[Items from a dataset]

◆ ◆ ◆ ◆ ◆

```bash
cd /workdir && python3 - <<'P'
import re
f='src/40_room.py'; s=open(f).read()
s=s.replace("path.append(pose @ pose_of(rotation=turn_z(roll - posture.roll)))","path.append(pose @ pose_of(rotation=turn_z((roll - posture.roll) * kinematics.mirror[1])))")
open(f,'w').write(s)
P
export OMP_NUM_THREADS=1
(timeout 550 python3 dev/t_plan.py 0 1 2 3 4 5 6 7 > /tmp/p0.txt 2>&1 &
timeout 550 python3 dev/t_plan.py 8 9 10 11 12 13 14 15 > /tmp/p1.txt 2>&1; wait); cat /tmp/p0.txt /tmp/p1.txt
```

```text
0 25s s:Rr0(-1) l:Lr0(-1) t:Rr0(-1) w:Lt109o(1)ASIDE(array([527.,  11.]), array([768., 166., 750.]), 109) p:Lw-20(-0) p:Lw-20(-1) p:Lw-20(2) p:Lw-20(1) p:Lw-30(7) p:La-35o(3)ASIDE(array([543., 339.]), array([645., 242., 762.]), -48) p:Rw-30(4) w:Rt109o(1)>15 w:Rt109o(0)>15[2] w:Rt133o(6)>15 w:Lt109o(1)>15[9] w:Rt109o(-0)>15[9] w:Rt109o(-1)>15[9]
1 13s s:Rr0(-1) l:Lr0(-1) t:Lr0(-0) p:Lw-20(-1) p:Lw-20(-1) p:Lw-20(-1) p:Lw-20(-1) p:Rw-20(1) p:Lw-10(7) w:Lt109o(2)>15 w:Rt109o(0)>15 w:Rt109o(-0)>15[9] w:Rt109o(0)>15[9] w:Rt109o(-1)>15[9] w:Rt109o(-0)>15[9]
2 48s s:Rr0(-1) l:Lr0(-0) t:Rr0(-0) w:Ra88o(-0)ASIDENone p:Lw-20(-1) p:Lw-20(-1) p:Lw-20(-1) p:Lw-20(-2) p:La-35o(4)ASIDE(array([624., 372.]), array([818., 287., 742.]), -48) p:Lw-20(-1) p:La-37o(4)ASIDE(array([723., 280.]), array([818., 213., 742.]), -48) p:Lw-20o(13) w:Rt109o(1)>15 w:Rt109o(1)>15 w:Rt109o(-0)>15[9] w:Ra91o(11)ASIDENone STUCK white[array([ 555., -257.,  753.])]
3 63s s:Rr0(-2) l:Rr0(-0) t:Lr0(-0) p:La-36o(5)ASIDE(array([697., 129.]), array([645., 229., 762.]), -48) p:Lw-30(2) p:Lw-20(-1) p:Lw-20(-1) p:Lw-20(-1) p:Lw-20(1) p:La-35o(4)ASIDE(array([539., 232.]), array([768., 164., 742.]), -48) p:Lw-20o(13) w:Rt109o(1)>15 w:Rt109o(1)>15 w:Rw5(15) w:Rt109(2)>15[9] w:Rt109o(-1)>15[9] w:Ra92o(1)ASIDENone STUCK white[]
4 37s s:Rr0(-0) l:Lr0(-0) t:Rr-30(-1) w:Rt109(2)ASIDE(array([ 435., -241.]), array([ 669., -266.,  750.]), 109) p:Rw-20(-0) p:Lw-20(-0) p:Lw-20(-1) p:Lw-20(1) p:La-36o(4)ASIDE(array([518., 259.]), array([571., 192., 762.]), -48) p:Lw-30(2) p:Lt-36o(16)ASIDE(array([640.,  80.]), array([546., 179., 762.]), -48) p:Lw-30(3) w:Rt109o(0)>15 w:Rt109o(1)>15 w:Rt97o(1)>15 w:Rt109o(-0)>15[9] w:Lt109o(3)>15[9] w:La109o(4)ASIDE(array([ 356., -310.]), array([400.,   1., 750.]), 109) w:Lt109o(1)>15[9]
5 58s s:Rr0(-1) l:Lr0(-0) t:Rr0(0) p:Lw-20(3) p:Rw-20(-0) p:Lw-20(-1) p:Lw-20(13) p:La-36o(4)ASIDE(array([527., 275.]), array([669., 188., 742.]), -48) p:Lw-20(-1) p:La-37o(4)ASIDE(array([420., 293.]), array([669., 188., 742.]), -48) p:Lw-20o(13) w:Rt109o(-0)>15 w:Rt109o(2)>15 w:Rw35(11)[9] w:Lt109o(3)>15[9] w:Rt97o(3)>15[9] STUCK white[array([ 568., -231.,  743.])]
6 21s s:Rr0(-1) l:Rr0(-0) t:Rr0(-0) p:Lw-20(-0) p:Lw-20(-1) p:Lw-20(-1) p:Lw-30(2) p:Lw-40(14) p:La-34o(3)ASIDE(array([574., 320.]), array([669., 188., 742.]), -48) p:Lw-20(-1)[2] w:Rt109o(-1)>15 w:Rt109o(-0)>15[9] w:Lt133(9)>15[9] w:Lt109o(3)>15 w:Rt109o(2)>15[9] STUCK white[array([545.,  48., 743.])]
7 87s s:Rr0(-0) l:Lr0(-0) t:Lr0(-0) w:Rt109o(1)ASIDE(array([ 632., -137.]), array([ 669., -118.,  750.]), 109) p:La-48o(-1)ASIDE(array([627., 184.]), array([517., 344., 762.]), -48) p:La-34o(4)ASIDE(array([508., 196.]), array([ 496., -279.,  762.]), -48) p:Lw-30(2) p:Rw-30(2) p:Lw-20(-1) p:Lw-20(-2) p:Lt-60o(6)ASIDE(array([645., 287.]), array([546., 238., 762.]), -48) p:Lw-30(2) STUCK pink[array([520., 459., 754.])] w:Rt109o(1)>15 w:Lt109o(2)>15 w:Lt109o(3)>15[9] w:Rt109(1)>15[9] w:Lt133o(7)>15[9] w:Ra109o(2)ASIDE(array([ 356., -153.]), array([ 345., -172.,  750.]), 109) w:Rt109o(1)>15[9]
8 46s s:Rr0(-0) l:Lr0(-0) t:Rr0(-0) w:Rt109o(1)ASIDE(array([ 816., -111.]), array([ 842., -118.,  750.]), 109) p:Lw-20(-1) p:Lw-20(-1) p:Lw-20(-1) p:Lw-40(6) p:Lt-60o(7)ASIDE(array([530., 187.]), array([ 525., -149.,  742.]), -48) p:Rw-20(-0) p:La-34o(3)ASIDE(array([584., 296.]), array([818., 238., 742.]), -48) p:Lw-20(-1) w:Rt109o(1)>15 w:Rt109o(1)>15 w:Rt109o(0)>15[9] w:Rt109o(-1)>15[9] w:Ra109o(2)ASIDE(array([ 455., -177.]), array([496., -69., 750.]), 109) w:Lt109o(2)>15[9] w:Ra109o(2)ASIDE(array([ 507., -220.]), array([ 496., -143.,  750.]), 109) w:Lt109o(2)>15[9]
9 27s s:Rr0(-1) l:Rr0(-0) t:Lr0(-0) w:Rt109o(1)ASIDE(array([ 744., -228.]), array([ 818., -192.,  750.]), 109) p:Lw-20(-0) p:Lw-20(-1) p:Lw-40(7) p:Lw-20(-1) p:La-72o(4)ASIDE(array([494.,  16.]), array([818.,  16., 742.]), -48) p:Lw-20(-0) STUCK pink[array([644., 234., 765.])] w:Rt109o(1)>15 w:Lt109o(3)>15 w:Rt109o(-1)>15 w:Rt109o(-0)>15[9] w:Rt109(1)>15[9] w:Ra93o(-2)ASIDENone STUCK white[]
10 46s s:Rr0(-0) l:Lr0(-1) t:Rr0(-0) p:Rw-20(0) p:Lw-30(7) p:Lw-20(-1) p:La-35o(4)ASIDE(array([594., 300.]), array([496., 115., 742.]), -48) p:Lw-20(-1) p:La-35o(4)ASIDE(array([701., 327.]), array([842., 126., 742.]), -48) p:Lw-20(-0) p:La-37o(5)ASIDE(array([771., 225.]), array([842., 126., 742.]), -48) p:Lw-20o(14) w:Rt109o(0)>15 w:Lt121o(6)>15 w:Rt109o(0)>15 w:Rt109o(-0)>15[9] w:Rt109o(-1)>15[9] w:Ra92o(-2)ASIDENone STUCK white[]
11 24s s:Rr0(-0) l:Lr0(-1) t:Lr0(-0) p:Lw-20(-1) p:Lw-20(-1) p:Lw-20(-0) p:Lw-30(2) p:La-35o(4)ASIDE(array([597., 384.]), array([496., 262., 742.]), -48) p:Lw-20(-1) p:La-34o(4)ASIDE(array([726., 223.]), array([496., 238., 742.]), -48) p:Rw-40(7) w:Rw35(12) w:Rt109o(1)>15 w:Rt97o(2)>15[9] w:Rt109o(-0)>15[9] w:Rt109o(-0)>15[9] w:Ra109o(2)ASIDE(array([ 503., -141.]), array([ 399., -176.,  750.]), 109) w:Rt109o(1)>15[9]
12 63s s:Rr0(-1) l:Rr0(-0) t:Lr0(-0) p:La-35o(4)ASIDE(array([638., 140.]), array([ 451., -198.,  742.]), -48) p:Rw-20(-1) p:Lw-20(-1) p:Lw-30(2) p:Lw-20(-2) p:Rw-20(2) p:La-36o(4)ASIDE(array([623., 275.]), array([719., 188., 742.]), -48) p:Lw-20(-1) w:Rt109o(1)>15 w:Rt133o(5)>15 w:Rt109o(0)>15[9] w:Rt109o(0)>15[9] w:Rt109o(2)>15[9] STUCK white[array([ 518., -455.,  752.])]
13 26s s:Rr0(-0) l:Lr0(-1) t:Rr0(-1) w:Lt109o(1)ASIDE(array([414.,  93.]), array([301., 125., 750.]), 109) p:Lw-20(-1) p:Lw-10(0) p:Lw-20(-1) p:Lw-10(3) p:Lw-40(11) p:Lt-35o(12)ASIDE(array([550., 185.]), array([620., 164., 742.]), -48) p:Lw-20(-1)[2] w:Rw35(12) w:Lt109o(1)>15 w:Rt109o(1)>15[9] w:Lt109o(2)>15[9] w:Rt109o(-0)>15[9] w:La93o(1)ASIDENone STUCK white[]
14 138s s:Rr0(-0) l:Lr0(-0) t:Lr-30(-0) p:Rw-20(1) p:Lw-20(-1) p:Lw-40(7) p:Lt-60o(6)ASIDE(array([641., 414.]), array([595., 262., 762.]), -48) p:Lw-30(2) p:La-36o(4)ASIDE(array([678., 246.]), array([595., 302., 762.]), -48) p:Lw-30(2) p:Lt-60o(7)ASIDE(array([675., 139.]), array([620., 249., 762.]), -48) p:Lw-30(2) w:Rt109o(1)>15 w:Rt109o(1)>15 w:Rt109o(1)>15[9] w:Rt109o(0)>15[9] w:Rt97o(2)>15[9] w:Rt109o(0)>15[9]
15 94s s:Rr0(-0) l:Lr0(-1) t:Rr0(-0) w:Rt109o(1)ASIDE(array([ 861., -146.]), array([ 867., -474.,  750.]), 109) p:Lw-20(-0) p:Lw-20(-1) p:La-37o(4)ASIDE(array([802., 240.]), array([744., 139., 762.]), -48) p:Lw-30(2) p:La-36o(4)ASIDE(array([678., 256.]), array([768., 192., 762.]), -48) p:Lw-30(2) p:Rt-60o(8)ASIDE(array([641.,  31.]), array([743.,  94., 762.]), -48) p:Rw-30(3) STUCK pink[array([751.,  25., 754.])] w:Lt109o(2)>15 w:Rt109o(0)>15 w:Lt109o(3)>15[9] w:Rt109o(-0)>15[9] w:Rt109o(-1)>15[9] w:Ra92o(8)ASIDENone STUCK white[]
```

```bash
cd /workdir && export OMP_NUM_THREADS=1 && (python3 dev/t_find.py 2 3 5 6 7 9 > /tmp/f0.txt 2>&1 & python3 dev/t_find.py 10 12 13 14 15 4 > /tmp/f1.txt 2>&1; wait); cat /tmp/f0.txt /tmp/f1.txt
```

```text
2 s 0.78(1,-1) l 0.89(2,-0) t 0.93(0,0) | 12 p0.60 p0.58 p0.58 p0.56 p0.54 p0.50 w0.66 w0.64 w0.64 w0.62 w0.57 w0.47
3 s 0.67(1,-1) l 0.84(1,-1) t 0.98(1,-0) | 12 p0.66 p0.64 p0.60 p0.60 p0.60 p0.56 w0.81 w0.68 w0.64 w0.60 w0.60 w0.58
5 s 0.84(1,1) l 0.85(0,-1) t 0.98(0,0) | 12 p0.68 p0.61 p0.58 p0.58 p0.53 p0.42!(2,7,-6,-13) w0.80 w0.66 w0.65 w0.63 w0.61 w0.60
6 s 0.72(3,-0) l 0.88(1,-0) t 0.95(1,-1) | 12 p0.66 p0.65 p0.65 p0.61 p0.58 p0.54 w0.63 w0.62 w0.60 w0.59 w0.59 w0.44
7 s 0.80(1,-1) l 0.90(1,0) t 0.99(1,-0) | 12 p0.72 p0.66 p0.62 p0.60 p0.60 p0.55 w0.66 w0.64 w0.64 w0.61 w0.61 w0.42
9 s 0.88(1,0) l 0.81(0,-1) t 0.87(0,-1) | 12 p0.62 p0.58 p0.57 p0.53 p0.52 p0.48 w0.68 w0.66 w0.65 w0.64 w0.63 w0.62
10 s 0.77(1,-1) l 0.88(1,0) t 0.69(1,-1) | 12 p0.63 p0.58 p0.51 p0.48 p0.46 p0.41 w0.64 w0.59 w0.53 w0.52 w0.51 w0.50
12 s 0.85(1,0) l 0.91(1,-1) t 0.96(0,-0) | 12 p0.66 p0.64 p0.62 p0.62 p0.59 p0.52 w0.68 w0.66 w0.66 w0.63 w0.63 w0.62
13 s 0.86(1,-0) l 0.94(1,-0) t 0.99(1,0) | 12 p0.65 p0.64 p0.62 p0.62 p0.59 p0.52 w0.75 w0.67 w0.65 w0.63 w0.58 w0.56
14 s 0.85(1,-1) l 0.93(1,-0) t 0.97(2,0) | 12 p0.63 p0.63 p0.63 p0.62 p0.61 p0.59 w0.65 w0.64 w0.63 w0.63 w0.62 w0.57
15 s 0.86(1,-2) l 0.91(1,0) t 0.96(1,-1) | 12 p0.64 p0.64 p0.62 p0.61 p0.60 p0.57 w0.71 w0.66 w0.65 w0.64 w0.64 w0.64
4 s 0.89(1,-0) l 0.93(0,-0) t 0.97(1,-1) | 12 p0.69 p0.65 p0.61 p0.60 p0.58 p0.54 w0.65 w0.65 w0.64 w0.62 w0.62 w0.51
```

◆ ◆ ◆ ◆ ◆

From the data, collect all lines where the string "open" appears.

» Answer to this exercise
f='src/40_room.py'; s=open(f).read()
open(f,'w').write(s)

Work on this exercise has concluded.